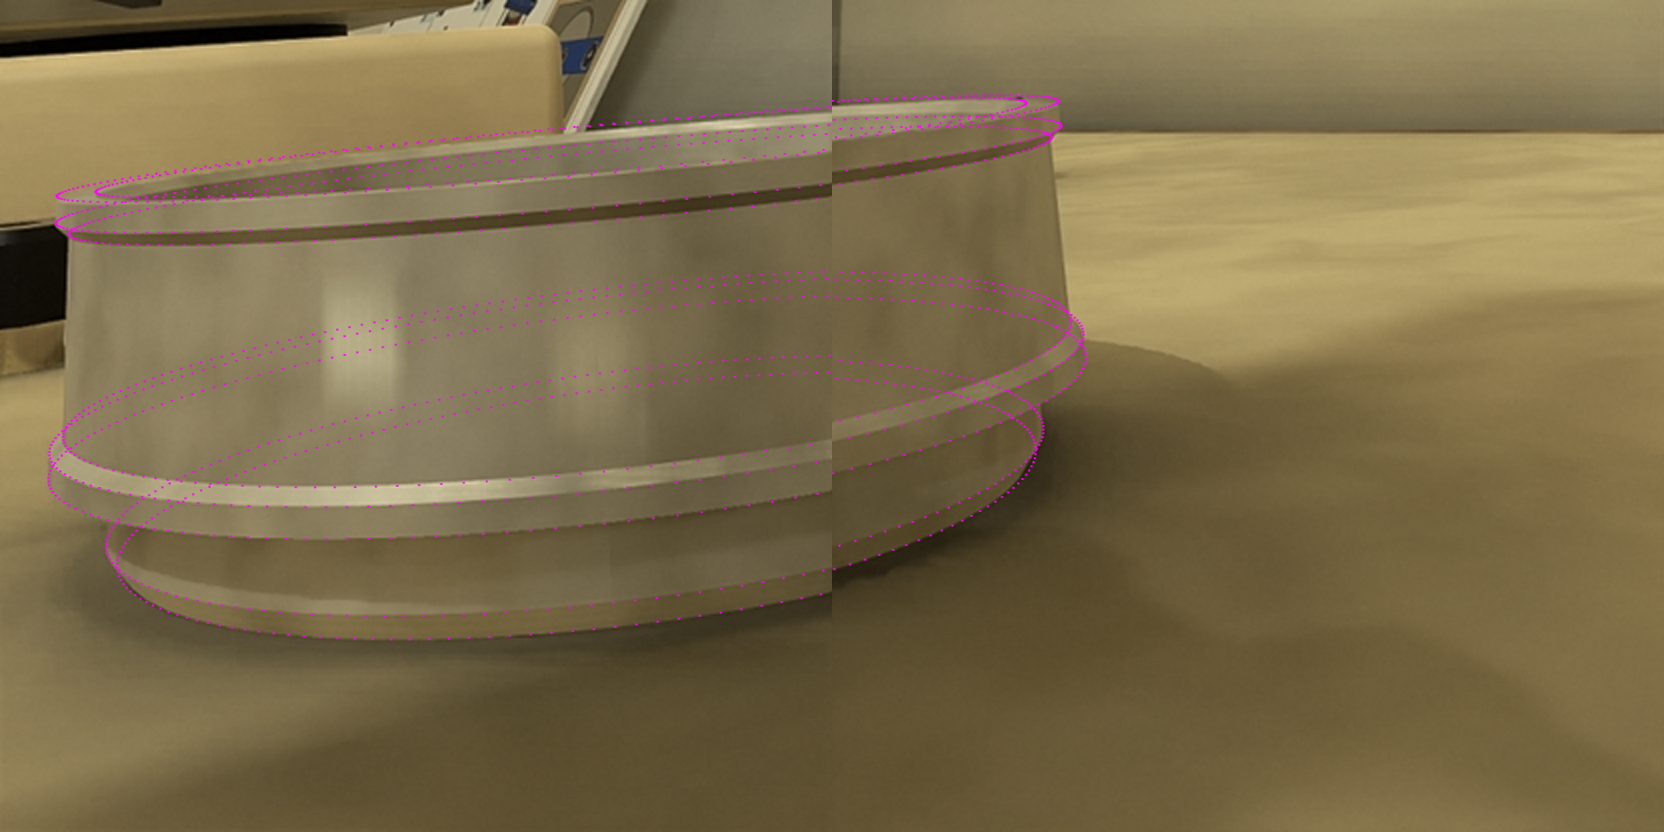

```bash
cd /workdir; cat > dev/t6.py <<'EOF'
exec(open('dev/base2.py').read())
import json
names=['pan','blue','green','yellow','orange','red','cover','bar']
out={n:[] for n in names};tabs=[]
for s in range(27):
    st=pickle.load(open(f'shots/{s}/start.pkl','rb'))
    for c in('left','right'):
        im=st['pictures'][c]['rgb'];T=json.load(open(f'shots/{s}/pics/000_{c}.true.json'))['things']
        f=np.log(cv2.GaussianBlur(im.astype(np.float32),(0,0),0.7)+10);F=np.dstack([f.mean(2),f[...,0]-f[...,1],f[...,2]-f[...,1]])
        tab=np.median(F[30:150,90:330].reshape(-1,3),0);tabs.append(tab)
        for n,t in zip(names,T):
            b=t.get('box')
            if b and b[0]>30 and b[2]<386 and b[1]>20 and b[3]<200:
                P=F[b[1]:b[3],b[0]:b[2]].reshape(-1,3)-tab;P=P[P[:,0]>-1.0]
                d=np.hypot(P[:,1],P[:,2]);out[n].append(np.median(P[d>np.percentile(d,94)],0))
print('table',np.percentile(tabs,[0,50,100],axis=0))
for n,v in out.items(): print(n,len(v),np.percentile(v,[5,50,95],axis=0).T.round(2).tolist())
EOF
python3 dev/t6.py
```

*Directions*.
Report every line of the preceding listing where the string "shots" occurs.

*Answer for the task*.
    st=pickle.load(open(f'shots/{s}/start.pkl','rb'))
        im=st['pictures'][c]['rgb'];T=json.load(open(f'shots/{s}/pics/000_{c}.true.json'))['things']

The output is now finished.